Temos a animalidade como algo em comum com as demais espécies, mas para melhor sabermos disto temos que pensar “o animal que logo somos”, lembrando um pouco Derrida, sendo um pouco Derrida. Parece-me, que ao adentrar, ou tentar adentrar nesta “floresta sem clareiras” deste “animal que logo somos”, escorrego de imediato no “quem sou eu”, talvez a pergunta originária, a pergunta correta a ser feita neste momento. Para tanto, ouso em um deslocamento mimético sentir-me Derrida, sentir-me perdendo a segurança de um “eu” sólido, singular, um único “eu”, para me sentir um “eus”, tantos quanto posso pensar que sejam o animal-homem. Para, tão somente assim, pensar os “outros” animais a partir de um limite, como o quer a tradição denunciada por Derrida ao afirmar que: “... os filósofos sempre, todos os filósofos, julgaram que esse limite era um e indivisível; e que do outro lado desse limite havia um imenso grupo, um só conjunto fundamentalmente homogêneo que se tinha o direito, o direito teórico ou filosófico de distinguir ou de opor, ou seja, aquele do Animal em geral, do animal no singular genérico. Todo o reino animal com exceção do homem. O direito filosófico se apresenta então como o direito do “senso comum”. Esta concordância do senso filosófico e do senso comum para falar tranquilamente do Animal no singular genérico é talvez uma das maiores besteiras, e das mais sintomáticas daqueles que se chamam homens”.

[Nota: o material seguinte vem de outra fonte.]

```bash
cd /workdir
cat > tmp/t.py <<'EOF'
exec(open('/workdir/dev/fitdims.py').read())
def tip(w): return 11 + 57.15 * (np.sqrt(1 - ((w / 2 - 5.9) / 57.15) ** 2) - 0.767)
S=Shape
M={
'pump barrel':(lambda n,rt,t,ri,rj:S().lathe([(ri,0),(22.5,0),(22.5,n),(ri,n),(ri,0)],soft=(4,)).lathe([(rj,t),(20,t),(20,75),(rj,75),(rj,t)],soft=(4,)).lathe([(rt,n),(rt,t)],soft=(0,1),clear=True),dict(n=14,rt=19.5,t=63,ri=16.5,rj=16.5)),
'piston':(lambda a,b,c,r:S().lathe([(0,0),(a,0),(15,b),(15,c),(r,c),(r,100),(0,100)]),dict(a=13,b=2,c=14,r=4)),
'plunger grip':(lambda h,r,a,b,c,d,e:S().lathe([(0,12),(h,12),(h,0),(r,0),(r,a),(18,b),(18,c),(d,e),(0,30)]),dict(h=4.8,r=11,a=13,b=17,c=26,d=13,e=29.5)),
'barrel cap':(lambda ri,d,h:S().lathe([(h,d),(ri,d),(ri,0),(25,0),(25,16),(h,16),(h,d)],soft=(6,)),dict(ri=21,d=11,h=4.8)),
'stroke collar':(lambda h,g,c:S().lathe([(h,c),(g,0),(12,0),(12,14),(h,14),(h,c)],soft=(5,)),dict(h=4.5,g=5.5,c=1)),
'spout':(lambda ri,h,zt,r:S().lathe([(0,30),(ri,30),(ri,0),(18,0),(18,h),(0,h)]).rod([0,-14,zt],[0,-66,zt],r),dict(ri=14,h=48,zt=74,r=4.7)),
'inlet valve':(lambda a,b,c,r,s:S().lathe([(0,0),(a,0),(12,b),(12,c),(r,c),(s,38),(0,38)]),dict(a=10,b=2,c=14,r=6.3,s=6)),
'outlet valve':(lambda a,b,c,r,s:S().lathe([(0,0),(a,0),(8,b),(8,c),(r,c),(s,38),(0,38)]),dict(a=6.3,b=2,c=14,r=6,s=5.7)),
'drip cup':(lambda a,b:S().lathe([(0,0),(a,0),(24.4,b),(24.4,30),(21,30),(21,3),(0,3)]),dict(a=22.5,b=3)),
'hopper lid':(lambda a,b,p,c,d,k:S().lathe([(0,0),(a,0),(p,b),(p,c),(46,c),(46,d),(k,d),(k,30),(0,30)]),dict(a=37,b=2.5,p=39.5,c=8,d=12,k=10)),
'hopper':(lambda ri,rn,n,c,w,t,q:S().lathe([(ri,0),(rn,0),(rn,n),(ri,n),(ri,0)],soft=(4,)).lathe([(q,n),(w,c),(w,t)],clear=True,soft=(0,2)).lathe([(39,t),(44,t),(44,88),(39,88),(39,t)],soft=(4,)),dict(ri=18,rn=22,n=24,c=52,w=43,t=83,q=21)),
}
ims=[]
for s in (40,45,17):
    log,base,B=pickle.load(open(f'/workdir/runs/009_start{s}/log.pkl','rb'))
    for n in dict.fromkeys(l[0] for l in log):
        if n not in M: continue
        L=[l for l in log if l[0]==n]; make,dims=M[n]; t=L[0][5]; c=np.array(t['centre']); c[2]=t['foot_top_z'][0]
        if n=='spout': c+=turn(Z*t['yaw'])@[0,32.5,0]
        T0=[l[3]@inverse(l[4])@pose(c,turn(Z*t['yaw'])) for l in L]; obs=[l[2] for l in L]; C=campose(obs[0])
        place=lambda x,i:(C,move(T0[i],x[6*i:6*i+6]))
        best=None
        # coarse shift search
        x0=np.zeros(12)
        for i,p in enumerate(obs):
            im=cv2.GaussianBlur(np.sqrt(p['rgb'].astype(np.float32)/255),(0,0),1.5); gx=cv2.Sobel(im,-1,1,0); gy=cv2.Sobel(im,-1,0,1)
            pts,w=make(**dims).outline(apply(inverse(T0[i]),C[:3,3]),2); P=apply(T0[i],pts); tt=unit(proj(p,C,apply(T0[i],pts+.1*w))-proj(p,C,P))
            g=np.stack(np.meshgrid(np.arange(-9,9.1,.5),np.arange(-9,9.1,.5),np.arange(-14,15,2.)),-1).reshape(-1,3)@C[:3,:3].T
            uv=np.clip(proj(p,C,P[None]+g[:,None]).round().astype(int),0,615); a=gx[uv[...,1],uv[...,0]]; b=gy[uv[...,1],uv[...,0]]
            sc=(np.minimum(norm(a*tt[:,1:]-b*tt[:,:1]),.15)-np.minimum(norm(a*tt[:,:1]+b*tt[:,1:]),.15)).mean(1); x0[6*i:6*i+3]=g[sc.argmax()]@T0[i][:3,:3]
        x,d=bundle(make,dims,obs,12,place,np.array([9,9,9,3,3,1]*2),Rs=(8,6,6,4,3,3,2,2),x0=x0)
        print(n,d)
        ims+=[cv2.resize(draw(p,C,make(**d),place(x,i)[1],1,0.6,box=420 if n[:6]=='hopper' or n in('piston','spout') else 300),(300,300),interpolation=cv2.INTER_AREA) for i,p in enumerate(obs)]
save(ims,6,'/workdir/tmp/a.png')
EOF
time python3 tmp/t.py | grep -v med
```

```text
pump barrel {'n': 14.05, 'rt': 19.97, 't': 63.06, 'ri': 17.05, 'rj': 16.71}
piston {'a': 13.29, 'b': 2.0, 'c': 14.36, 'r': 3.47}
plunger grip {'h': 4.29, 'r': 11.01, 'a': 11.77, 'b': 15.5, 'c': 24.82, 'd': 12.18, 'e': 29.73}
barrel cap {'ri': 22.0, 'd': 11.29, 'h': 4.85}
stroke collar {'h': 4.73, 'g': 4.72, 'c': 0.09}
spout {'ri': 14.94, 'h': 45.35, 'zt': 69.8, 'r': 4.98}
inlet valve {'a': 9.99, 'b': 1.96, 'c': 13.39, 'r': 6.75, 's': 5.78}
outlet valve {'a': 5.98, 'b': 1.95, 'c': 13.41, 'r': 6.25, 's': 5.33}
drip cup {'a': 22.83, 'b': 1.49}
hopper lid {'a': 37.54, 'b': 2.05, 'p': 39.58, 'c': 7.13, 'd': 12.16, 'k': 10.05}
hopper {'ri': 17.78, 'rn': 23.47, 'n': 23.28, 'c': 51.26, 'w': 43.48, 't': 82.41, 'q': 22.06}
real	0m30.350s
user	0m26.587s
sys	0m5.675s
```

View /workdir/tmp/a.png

É como um querer colocar de cabeça para baixo, sem necessariamente negar, um dos enunciados afirmados por Kant em sua Crítica da Razão Pura, ao fazer seus desdobramentos sobre o homem enquanto ser racional. De sua parte ele diz que “A razão, tendo por um lado os seus princípios, únicos a poderem dar aos fenômenos concordantes a autoridade de leis e, por outro, a experimentação, que imaginou segundo esses princípios, deve ir ao encontro da natureza, para ser por ela ensinada, é certo, mas não na qualidade de aluno que aceita tudo o que o mestre afirma, antes na de juiz investido nas suas funções, que obriga as testemunhas, a responder os quesitos que lhes apresenta. (...) de procurar na natureza (e não imaginar), de acordo com o que a razão nela pôs, o que nela deverá aprender e que por si só não alcançaria saber”.

Coloco face to face, uma (im)possível conversação filosófica, fruto da linguagem em que nos definimos e somos definidos enquanto espécie animal (única?)em relação as outras espécies, de animais também (por nós nomeadas de Animal em geral), existentes na natureza, na qual estamos e somos.